Learners gain fluency in essential networking principles, ensuring they can navigate IP addressing, routing, and key protocols (TCP, UDP, HTTP, DNS, etc.) with confidence. This module also covers advanced Open Source Intelligence (OSINT) techniques, teaching participants how to gather detailed insights from public data sources. Students practice locating critical metadata, scouring social media, and utilizing custom scanning scripts while continuously honing skills in stealth and ethical boundaries.

As students approach the culmination of their learning, the spotlight shifts to generating professional-grade pentest documentation. They practice structuring detailed vulnerability reports, risk prioritization, and remediation roadmaps. Furthermore, they learn to craft executive summaries that translate technical findings into strategic, business-relevant insights. Through peer review sessions and mentor feedback, participants refine their writing, presentation, and persuasion skills, ensuring they can effectively communicate with a broad range of stakeholders.

After covering the basics, learners deepen their understanding of reconnaissance, moving beyond simple scanning methods. They explore advanced open-source intelligence (OSINT) tactics, metadata analysis, and custom script development. Strategies for evading detection—such as circumventing Intrusion Detection Systems (IDS), Intrusion Prevention Systems (IPS), and honeypots—are examined in depth. Through practical exercises, students gather intelligence on a simulated corporate network, applying ethical limits to ensure safe and responsible information gathering.

Focusing on network-layer attacks, this module explores classic and emerging exploits used against common services and protocols.

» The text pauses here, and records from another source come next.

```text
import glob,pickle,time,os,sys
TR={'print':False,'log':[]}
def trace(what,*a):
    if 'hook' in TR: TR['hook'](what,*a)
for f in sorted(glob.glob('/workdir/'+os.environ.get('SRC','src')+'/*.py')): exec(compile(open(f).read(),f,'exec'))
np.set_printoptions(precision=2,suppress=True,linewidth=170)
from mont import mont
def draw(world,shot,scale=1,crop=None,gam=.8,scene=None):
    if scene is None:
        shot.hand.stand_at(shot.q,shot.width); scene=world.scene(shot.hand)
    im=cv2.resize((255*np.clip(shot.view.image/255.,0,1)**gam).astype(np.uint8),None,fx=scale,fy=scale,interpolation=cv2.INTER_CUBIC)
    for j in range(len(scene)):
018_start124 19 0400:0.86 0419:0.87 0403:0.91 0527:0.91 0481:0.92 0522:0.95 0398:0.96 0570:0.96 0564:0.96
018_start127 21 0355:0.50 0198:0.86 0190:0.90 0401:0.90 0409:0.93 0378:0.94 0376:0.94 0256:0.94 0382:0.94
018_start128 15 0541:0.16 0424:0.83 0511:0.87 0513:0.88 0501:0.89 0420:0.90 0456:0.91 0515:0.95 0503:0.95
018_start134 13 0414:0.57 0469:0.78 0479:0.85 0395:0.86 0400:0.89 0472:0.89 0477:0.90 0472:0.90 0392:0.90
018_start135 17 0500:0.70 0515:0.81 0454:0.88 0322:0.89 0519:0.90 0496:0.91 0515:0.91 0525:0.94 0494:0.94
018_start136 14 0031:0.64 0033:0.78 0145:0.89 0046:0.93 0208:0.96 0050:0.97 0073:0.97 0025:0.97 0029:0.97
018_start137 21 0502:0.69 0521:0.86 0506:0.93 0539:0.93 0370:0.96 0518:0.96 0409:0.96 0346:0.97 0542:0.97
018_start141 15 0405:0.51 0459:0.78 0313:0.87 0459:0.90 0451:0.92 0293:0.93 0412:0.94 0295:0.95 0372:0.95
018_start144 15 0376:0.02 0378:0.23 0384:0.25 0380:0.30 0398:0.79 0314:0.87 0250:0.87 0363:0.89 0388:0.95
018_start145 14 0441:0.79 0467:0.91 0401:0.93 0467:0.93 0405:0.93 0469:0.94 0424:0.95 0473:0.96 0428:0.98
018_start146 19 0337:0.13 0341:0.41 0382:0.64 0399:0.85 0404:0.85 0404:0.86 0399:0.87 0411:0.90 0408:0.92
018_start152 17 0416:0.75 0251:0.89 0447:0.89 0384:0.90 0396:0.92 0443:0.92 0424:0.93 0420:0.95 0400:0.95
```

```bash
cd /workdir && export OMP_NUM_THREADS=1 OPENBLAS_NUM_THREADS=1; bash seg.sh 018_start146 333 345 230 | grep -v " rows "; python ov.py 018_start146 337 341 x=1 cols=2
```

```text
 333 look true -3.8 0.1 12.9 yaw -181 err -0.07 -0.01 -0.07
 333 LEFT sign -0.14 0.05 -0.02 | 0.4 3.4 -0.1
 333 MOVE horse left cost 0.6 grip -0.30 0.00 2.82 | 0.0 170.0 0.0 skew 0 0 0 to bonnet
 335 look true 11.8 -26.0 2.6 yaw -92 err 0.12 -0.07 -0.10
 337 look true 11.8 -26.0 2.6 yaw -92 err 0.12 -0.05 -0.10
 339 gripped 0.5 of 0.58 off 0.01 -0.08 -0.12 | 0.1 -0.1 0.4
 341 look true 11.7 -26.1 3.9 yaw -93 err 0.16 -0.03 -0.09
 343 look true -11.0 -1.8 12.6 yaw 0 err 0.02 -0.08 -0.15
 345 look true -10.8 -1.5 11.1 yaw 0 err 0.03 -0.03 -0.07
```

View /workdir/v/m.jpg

Students learn how threat actors bypass firewalls and intrusion prevention solutions through fragmentation, tunneling, and encryption-based stealth. They also practice forging traffic and using custom-coded payloads to slip past network defenses. By dissecting real-world case studies of network breaches, learners gain insight into practical evasion tactics used by adversaries.

In addition to relying on automated tools—such as Nessus, OpenVAS, and custom scanners—students develop an understanding of manual verification methods to reduce false positives. They learn how to integrate scan results into vulnerability databases, assign accurate risk scores, and prioritize findings for exploitation. The labs help learners create efficient scanning workflows, combine multiple tool outputs, and document vulnerabilities in a standardized format.

In this advanced sequel, participants tackle modern defense mechanisms such as Address Space Layout Randomization (ASLR), Data Execution Prevention (DEP), and Control Flow Guard (CFG). They refine their exploit code to circumvent these protections, using return-oriented programming (ROP) and other sophisticated techniques. Through guided lab exercises, learners gain the experience needed to modify publicly available exploits for real-world scenarios and strengthen their reverse-engineering and debugging capabilities.

Shifting focus to the post-exploitation phase, this module examines how attackers solidify their foothold, escalate privileges, and move laterally in compromised networks. Participants study various persistence methods, including services, scheduled tasks, and kernel-level backdoors, on both Windows and Linux systems. In addition, they test multi-stage attacks using proxy chains, SSH tunneling, and custom pivot scripts. Realistic lab environments present segmented networks and Active Directory setups, challenging students to maintain stealth as they traverse different trust boundaries.

This first deep dive into web security covers essential concepts from the OWASP Top 10, including SQL injection, cross-site scripting (XSS), cross-site request forgery (CSRF), and insecure direct object references (IDOR). Students learn how to intercept and manipulate traffic using Burp Suite, methodically test authentication and session management, and identify common misconfigurations. Labs feature vulnerable web applications that reinforce systematic testing processes and the creation of detailed proof-of-concept exploits.

Moving into the cloud, participants learn to analyze misconfigurations in popular platforms (AWS, Azure, GCP) and examine Identity and Access Management (IAM) pitfalls. Detailed labs reveal how attackers exploit overly permissive roles, exposed secrets, and unprotected storage buckets. Container security is explored more extensively, covering escape techniques, insecure registry setups, and cluster misconfigurations in orchestrators like Kubernetes. By the end, learners can effectively uncover security lapses within modern, containerized infrastructures.

To solidify and showcase their expanded knowledge, students undertake an extended Capstone Project spanning multiple modules. In a fully simulated environment, they conduct a complete penetration test that integrates all learned concepts—from recon and exploitation to post-exploitation, lateral movement, and reporting. This includes a strong emphasis on advanced or novel threat scenarios, such as container breakouts or targeted social engineering. Regular mentor check-ins and peer collaboration foster continuous improvement and reflection.

In the concluding module, participants present their Capstone findings, offering detailed walk-throughs of their engagements and discussing remediation recommendations. This final stage features constructive critiques from instructors, enabling students to finalize their reports and sharpen their communication prowess. The course concludes with guidance on career advancement, certification options, and professional networking opportunities. Graduates leave equipped not only with comprehensive pentesting expertise but also with a robust portfolio piece and the confidence to excel in a rapidly evolving cybersecurity landscape.